Febre do Nilo Ocidental: maioria dos casos é leve e menos de 1% evolui para quadro grave
Apesar dos casos recentes de febre do Nilo Ocidental registrados no Brasil, especialistas afirmam que não há motivo para pânico. A maioria das pessoas infectadas não apresenta sintomas e, entre aquelas que desenvolvem manifestações da doença, os quadros costumam ser leves. Segundo o infectologista Furtado da Costa, do Hospital das Clínicas da Faculdade de Medicina da USP, menos de 1% dos casos evolui para a forma grave.
A doença é causada por um vírus do grupo dos arbovírus, o mesmo ao qual pertencem os vírus da dengue, zika, chikungunya e febre amarela. A principal forma de transmissão ocorre pela picada de mosquitos do gênero Culex, conhecidos popularmente como pernilongos ou muriçocas.
O mosquito se infecta ao picar aves contaminadas e, posteriormente, pode transmitir o vírus ao picar uma pessoa. O contato direto com aves, porém, não significa que haverá transmissão da doença.
“Não há motivo para preocupação, mas é preciso mapear os casos e manter vigilância às aves e locais com mortalidade de aves fora do normal. Vamos aguardar os estudos e resultados, mas sabendo que não é só entrar em contato com aves que você vai pegar a doença”, explicou o infectologista.
Nem todo infectado apresenta sintomas
A infecção pode passar completamente despercebida. Estima-se que cerca de 20% das pessoas infectadas desenvolvam algum sintoma, geralmente de forma leve.
Entre as manifestações mais comuns estão:
- febre e mal-estar;
- falta de apetite;
- náuseas e vômitos;
- dor de cabeça;
- dores musculares;
- dor nos olhos;
- manchas na pele;
- aumento dos gânglios linfáticos.
Em uma parcela muito pequena dos casos, o vírus pode atingir o sistema nervoso e provocar complicações como encefalite, meningite, confusão mental, tremores, convulsões e alteração do nível de consciência.
Quando esses sinais aparecem, é necessário procurar atendimento médico imediatamente.

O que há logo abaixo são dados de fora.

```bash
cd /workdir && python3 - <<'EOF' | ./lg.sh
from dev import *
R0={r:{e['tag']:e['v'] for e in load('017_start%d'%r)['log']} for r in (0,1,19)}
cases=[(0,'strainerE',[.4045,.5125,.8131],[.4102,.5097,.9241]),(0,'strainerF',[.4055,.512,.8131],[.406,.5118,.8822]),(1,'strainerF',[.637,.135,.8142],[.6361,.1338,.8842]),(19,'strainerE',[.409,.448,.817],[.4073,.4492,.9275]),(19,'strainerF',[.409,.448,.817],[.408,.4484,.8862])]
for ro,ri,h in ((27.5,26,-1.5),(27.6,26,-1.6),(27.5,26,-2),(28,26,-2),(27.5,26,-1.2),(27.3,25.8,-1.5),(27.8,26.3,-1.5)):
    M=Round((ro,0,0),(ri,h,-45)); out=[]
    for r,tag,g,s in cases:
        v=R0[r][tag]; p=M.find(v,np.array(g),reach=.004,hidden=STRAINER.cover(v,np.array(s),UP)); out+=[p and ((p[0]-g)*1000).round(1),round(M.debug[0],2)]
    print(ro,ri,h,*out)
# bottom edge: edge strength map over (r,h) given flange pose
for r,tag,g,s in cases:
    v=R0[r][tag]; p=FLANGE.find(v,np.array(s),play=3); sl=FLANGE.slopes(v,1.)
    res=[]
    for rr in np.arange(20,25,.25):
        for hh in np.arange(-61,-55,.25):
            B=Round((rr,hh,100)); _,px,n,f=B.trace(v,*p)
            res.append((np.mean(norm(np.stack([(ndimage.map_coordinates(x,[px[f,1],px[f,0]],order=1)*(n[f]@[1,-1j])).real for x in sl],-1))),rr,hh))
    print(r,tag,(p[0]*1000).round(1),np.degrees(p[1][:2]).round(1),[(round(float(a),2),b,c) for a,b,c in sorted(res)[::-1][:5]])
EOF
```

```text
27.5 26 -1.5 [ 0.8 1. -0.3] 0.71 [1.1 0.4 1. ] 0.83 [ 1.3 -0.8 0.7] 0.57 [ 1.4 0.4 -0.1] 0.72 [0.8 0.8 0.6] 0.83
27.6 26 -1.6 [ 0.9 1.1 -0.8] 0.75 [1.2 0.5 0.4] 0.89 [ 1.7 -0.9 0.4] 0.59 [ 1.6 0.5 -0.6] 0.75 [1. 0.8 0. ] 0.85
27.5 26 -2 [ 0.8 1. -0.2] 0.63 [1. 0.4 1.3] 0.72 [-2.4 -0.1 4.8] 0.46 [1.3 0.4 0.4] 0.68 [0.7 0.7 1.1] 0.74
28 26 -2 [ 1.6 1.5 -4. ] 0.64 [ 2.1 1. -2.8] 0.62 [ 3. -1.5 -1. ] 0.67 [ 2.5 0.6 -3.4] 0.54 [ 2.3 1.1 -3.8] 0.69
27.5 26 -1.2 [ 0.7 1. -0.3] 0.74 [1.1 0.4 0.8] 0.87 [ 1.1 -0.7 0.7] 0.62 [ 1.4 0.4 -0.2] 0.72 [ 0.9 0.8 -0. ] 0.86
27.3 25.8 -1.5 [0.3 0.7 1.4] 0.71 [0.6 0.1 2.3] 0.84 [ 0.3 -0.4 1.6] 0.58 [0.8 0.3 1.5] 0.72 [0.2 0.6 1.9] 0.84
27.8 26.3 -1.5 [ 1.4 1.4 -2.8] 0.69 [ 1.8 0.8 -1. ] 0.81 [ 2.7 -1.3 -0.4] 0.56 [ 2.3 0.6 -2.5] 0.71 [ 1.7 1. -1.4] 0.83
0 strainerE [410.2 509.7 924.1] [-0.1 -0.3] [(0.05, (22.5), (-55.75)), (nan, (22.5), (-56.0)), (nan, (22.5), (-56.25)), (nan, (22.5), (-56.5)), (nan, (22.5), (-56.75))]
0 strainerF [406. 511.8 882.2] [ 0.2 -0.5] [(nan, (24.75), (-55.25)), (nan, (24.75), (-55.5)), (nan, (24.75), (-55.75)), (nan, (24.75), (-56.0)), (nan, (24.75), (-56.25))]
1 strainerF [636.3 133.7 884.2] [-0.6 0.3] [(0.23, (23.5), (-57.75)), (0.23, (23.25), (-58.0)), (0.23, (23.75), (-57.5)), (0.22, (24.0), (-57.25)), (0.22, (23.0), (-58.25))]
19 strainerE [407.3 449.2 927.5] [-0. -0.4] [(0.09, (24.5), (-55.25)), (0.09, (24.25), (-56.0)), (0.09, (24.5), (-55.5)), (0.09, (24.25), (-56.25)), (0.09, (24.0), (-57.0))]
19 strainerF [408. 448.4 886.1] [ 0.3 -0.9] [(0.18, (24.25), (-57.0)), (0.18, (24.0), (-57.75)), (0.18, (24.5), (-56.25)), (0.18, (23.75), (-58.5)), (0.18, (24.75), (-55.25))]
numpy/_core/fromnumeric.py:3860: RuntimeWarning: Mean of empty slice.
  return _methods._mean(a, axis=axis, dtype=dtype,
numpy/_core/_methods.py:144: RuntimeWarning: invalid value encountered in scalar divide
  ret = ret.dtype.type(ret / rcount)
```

Não há vacina ou antiviral específico
Atualmente, não existe vacina nem tratamento antiviral específico para a febre do Nilo Ocidental em humanos. O atendimento é direcionado ao controle dos sintomas, com repouso, hidratação e acompanhamento médico.
Nos casos graves, pode ser necessária internação hospitalar e, dependendo da evolução, cuidados em unidade de terapia intensiva, incluindo suporte respiratório e tratamento das complicações.
O diagnóstico é feito por avaliação médica e exames laboratoriais, levando em consideração os sintomas e o histórico de exposição a áreas onde há circulação do vírus.
Brasil já registra casos
Em São Paulo, dois casos humanos foram confirmados. Uma mulher de 34 anos, moradora de Ribeirão Preto, contraiu a doença após uma viagem recente à região amazônica e já está recuperada. Uma adolescente de 18 anos, de São José do Rio Preto, permanece internada.
Segundo o Ministério da Saúde, Santa Catarina também confirmou dois casos, sendo que um deles evoluiu para morte. Há ainda um caso provável no Piauí.
A ocorrência de novos registros fez autoridades de saúde reforçarem a vigilância para identificar possíveis áreas de circulação do vírus, especialmente por meio do monitoramento de mosquitos e de mortes incomuns de aves.
Apesar da atenção necessária, o cenário atual não indica que a doença tenha se tornado uma ameaça generalizada à população. Como ocorre com outras doenças transmitidas por mosquitos, a principal recomendação continua sendo reduzir a exposição às picadas e procurar atendimento diante de sintomas compatíveis, especialmente sinais neurológicos.